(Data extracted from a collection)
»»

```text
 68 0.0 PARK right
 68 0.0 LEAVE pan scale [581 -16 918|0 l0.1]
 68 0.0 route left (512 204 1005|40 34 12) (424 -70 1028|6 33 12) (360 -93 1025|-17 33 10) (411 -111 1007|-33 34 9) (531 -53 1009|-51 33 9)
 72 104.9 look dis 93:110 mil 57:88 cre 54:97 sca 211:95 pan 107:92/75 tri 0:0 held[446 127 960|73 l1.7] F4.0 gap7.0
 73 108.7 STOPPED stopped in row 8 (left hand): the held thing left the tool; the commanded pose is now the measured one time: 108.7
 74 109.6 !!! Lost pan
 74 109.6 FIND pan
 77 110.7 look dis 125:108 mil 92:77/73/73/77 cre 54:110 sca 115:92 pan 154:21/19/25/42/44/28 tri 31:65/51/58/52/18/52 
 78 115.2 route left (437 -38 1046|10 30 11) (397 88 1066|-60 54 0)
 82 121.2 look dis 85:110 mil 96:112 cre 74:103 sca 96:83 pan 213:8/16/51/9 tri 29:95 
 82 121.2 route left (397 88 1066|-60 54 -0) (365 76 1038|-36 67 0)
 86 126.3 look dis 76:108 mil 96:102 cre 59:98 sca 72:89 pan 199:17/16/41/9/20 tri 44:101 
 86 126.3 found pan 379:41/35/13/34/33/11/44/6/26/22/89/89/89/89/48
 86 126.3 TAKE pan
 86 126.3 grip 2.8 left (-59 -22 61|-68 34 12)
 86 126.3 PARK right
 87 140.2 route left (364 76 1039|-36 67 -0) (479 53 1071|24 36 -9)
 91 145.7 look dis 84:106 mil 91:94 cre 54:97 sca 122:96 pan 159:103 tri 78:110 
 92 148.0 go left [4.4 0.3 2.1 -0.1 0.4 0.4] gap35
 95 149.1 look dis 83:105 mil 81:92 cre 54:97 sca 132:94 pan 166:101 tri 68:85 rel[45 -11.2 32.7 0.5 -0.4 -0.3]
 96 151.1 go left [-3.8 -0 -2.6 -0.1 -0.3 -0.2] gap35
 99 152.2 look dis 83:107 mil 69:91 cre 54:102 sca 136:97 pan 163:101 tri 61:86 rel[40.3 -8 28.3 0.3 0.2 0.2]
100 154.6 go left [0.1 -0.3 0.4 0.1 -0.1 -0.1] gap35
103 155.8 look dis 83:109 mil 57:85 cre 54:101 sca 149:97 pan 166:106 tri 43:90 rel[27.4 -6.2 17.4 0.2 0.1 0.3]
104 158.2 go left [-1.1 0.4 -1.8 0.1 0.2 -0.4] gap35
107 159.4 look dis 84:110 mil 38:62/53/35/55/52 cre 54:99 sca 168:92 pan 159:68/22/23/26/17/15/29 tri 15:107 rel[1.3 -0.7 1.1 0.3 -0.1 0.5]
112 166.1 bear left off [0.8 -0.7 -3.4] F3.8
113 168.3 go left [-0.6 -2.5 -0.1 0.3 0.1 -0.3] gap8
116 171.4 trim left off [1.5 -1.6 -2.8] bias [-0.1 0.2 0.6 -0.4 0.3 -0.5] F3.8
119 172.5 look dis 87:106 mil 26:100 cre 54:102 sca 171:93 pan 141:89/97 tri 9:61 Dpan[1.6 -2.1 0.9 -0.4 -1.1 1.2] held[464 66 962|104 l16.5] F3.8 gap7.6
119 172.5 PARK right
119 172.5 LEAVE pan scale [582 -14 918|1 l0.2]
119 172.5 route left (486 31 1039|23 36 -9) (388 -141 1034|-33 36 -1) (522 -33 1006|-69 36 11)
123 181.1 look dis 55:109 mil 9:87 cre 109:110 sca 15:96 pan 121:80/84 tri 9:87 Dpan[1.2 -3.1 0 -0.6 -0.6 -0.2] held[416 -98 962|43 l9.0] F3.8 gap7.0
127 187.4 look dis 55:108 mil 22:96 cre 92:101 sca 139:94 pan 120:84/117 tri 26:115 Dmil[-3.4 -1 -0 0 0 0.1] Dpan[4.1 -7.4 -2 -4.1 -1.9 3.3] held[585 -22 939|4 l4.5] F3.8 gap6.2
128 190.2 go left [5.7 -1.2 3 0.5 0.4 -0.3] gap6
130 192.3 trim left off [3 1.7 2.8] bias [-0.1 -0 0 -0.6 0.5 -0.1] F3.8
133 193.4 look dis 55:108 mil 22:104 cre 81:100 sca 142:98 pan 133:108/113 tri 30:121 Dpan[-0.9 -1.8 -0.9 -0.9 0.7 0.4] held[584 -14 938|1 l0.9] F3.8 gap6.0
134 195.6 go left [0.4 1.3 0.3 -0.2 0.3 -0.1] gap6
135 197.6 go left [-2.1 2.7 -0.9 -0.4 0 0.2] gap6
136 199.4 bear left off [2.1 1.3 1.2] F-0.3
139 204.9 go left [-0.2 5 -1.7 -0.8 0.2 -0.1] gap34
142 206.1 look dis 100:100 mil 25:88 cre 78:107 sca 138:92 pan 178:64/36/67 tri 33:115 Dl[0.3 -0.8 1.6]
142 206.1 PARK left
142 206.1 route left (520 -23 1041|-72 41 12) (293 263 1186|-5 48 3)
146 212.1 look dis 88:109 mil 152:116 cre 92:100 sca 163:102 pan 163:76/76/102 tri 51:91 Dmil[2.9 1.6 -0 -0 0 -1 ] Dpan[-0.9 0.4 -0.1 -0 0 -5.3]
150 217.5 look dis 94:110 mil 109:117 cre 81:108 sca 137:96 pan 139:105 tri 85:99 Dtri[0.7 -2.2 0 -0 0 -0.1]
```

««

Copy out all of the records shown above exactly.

```text
 68 0.0 PARK right
 68 0.0 LEAVE pan scale [581 -16 918|0 l0.1]
 68 0.0 route left (512 204 1005|40 34 12) (424 -70 1028|6 33 12) (360 -93 1025|-17 33 10) (411 -111 1007|-33 34 9) (531 -53 1009|-51 33 9)
 72 104.9 look dis 93:110 mil 57:88 cre 54:97 sca 211:95 pan 107:92/75 tri 0:0 held[446 127 960|73 l1.7] F4.0 gap7.0
 73 108.7 STOPPED stopped in row 8 (left hand): the held thing left the tool; the commanded pose is now the measured one time: 108.7
 74 109.6 !!! Lost pan
 74 109.6 FIND pan
 77 110.7 look dis 125:108 mil 92:77/73/73/77 cre 54:110 sca 115:92 pan 154:21/19/25/42/44/28 tri 31:65/51/58/52/18/52 
 78 115.2 route left (437 -38 1046|10 30 11) (397 88 1066|-60 54 0)
 82 121.2 look dis 85:110 mil 96:112 cre 74:103 sca 96:83 pan 213:8/16/51/9 tri 29:95 
 82 121.2 route left (397 88 1066|-60 54 -0) (365 76 1038|-36 67 0)
 86 126.3 look dis 76:108 mil 96:102 cre 59:98 sca 72:89 pan 199:17/16/41/9/20 tri 44:101 
 86 126.3 found pan 379:41/35/13/34/33/11/44/6/26/22/89/89/89/89/48
 86 126.3 TAKE pan
 86 126.3 grip 2.8 left (-59 -22 61|-68 34 12)
 86 126.3 PARK right
 87 140.2 route left (364 76 1039|-36 67 -0) (479 53 1071|24 36 -9)
 91 145.7 look dis 84:106 mil 91:94 cre 54:97 sca 122:96 pan 159:103 tri 78:110 
 92 148.0 go left [4.4 0.3 2.1 -0.1 0.4 0.4] gap35
 95 149.1 look dis 83:105 mil 81:92 cre 54:97 sca 132:94 pan 166:101 tri 68:85 rel[45 -11.2 32.7 0.5 -0.4 -0.3]
 96 151.1 go left [-3.8 -0 -2.6 -0.1 -0.3 -0.2] gap35
 99 152.2 look dis 83:107 mil 69:91 cre 54:102 sca 136:97 pan 163:101 tri 61:86 rel[40.3 -8 28.3 0.3 0.2 0.2]
100 154.6 go left [0.1 -0.3 0.4 0.1 -0.1 -0.1] gap35
103 155.8 look dis 83:109 mil 57:85 cre 54:101 sca 149:97 pan 166:106 tri 43:90 rel[27.4 -6.2 17.4 0.2 0.1 0.3]
104 158.2 go left [-1.1 0.4 -1.8 0.1 0.2 -0.4] gap35
107 159.4 look dis 84:110 mil 38:62/53/35/55/52 cre 54:99 sca 168:92 pan 159:68/22/23/26/17/15/29 tri 15:107 rel[1.3 -0.7 1.1 0.3 -0.1 0.5]
112 166.1 bear left off [0.8 -0.7 -3.4] F3.8
113 168.3 go left [-0.6 -2.5 -0.1 0.3 0.1 -0.3] gap8
116 171.4 trim left off [1.5 -1.6 -2.8] bias [-0.1 0.2 0.6 -0.4 0.3 -0.5] F3.8
119 172.5 look dis 87:106 mil 26:100 cre 54:102 sca 171:93 pan 141:89/97 tri 9:61 Dpan[1.6 -2.1 0.9 -0.4 -1.1 1.2] held[464 66 962|104 l16.5] F3.8 gap7.6
119 172.5 PARK right
119 172.5 LEAVE pan scale [582 -14 918|1 l0.2]
119 172.5 route left (486 31 1039|23 36 -9) (388 -141 1034|-33 36 -1) (522 -33 1006|-69 36 11)
123 181.1 look dis 55:109 mil 9:87 cre 109:110 sca 15:96 pan 121:80/84 tri 9:87 Dpan[1.2 -3.1 0 -0.6 -0.6 -0.2] held[416 -98 962|43 l9.0] F3.8 gap7.0
127 187.4 look dis 55:108 mil 22:96 cre 92:101 sca 139:94 pan 120:84/117 tri 26:115 Dmil[-3.4 -1 -0 0 0 0.1] Dpan[4.1 -7.4 -2 -4.1 -1.9 3.3] held[585 -22 939|4 l4.5] F3.8 gap6.2
128 190.2 go left [5.7 -1.2 3 0.5 0.4 -0.3] gap6
130 192.3 trim left off [3 1.7 2.8] bias [-0.1 -0 0 -0.6 0.5 -0.1] F3.8
133 193.4 look dis 55:108 mil 22:104 cre 81:100 sca 142:98 pan 133:108/113 tri 30:121 Dpan[-0.9 -1.8 -0.9 -0.9 0.7 0.4] held[584 -14 938|1 l0.9] F3.8 gap6.0
134 195.6 go left [0.4 1.3 0.3 -0.2 0.3 -0.1] gap6
135 197.6 go left [-2.1 2.7 -0.9 -0.4 0 0.2] gap6
136 199.4 bear left off [2.1 1.3 1.2] F-0.3
139 204.9 go left [-0.2 5 -1.7 -0.8 0.2 -0.1] gap34
142 206.1 look dis 100:100 mil 25:88 cre 78:107 sca 138:92 pan 178:64/36/67 tri 33:115 Dl[0.3 -0.8 1.6]
142 206.1 PARK left
142 206.1 route left (520 -23 1041|-72 41 12) (293 263 1186|-5 48 3)
146 212.1 look dis 88:109 mil 152:116 cre 92:100 sca 163:102 pan 163:76/76/102 tri 51:91 Dmil[2.9 1.6 -0 -0 0 -1 ] Dpan[-0.9 0.4 -0.1 -0 0 -5.3]
150 217.5 look dis 94:110 mil 109:117 cre 81:108 sca 137:96 pan 139:105 tri 85:99 Dtri[0.7 -2.2 0 -0 0 -0.1]
```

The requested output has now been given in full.